Investors sell Lloyds as ‘superbank’ reveals £6.3bn loss
Shares in Lloyds Banking Group fell 1.8% this morning after the bank announced a loss of £6.3bn in 2009. Commenting on today's results, Graham Spooner, investment adviser at The Share Centre, said: "Lloyds' results revealed a slightly smaller loss than analysts had expected. The bank, now 41% owned by the British taxpayer, recorded an operating loss of £6.3bn compared with £6.7bn in 2008, following its rescue of ailing mortgage lender HBOS.
"Salvaging HBOS forced the newly created Lloyds Banking Group to go cap in hand to the taxpayer for £20bn.
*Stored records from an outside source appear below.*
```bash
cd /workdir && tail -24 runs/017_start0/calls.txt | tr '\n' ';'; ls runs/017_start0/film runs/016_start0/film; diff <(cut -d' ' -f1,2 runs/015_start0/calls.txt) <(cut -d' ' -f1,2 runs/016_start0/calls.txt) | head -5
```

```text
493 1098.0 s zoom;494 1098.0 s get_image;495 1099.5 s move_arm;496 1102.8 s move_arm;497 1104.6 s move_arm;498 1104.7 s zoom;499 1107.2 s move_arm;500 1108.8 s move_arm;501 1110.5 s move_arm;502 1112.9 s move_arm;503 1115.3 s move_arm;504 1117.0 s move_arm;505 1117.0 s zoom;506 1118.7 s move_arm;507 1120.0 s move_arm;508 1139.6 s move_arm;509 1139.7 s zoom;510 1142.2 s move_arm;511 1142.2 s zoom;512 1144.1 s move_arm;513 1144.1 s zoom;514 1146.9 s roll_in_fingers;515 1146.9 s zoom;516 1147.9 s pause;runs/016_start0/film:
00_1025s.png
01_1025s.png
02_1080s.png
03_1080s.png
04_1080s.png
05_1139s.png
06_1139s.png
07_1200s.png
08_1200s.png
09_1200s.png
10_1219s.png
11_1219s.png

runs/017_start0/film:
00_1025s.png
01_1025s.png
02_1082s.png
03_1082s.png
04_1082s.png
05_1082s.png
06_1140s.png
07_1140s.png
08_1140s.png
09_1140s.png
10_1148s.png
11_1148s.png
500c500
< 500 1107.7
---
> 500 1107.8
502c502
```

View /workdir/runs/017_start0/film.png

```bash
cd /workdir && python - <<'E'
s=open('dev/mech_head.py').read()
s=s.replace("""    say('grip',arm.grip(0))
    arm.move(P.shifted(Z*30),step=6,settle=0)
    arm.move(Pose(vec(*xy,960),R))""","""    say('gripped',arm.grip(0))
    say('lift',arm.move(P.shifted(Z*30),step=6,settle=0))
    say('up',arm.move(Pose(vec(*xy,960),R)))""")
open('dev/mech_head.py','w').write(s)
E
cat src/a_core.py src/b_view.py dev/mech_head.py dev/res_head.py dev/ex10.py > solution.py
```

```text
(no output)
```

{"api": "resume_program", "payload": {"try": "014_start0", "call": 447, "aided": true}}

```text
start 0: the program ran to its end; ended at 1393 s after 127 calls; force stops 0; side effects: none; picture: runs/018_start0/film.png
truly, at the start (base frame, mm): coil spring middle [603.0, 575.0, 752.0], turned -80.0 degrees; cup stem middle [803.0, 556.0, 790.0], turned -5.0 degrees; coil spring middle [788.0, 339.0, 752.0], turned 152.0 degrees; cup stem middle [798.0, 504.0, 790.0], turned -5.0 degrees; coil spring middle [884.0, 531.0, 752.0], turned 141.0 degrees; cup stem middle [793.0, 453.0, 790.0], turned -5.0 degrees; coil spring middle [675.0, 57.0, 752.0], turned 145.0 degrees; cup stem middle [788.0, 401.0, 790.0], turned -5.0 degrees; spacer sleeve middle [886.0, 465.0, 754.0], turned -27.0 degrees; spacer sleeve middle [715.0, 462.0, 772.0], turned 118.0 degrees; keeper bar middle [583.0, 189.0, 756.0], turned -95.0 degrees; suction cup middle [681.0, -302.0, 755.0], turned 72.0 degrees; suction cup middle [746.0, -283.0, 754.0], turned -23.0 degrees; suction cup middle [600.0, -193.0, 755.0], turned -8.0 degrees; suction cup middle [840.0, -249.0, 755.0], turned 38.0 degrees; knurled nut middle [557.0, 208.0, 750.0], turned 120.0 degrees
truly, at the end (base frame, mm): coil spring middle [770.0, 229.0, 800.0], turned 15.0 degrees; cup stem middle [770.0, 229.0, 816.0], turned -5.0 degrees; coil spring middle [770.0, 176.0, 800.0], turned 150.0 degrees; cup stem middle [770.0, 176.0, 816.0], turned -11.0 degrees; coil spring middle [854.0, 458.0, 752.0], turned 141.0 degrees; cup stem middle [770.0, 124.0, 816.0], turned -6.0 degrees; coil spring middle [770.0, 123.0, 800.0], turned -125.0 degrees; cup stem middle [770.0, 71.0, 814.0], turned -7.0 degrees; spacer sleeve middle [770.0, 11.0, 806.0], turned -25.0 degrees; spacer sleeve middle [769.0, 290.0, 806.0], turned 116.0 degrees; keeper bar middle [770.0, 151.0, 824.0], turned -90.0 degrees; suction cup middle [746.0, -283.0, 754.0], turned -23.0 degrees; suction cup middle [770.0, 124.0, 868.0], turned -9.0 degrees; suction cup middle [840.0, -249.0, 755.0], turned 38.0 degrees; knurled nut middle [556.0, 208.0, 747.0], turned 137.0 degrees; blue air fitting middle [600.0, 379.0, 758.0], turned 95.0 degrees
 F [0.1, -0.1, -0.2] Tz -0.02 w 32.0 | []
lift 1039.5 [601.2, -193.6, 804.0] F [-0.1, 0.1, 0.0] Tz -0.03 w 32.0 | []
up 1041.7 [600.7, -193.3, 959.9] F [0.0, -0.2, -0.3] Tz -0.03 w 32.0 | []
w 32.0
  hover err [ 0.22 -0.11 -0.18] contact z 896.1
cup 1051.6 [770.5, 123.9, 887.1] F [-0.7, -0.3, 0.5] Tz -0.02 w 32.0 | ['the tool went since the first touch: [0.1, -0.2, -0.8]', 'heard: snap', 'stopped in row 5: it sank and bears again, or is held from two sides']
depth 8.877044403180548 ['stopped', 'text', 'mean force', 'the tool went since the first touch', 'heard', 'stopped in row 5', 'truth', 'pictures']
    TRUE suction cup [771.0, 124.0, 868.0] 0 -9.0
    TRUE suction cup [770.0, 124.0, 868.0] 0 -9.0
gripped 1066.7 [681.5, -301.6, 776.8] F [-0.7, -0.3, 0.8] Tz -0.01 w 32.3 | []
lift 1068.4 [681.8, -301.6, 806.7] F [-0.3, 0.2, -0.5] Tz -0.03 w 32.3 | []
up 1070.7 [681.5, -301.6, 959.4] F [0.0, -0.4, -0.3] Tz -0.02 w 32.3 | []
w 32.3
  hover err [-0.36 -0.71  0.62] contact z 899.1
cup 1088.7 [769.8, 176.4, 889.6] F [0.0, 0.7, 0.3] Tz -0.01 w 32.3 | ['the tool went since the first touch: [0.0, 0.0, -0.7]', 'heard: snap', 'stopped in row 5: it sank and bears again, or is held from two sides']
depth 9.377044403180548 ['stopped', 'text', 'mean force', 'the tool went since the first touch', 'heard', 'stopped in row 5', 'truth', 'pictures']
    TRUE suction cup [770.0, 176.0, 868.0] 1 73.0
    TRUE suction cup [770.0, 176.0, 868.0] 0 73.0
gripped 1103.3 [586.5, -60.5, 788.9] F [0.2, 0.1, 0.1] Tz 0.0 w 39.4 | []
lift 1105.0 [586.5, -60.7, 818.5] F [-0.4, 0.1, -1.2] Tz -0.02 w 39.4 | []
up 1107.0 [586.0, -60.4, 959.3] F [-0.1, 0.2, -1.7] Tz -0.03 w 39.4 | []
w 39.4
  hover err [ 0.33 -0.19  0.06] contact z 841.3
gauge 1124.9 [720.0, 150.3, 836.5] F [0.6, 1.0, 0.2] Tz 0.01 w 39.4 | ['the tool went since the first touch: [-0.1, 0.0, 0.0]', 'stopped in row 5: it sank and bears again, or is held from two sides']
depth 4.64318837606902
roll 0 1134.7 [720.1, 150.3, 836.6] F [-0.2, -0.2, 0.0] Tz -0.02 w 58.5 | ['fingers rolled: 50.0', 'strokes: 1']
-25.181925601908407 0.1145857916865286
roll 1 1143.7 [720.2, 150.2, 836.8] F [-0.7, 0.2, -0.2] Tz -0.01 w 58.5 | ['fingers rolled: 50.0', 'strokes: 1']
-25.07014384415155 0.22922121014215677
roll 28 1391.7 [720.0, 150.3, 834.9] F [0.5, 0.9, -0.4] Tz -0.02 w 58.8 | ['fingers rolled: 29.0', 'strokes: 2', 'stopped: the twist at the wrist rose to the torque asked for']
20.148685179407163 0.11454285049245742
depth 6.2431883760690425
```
Today, the bank admitted last year's bad debts reached an eye-watering £24bn, which is substantially higher than RBS reported yesterday.
"This morning, Lloyds' share price fell 1.8% to 53.89 pence during early trade. Customers of The Share Centre have reacted to Lloyds' results by selling their holdings in the supposed ‘superbank'; 74% of all deals were sells this morning.
"On a pre-tax profit basis, the group made a profit of £1bn. Although the bank offers growth potential, Lloyds still remains a high risk investment and investors who have held on hoping for a recovery will have to remain patient. As such, we are listing Lloyds as a ‘hold' at present."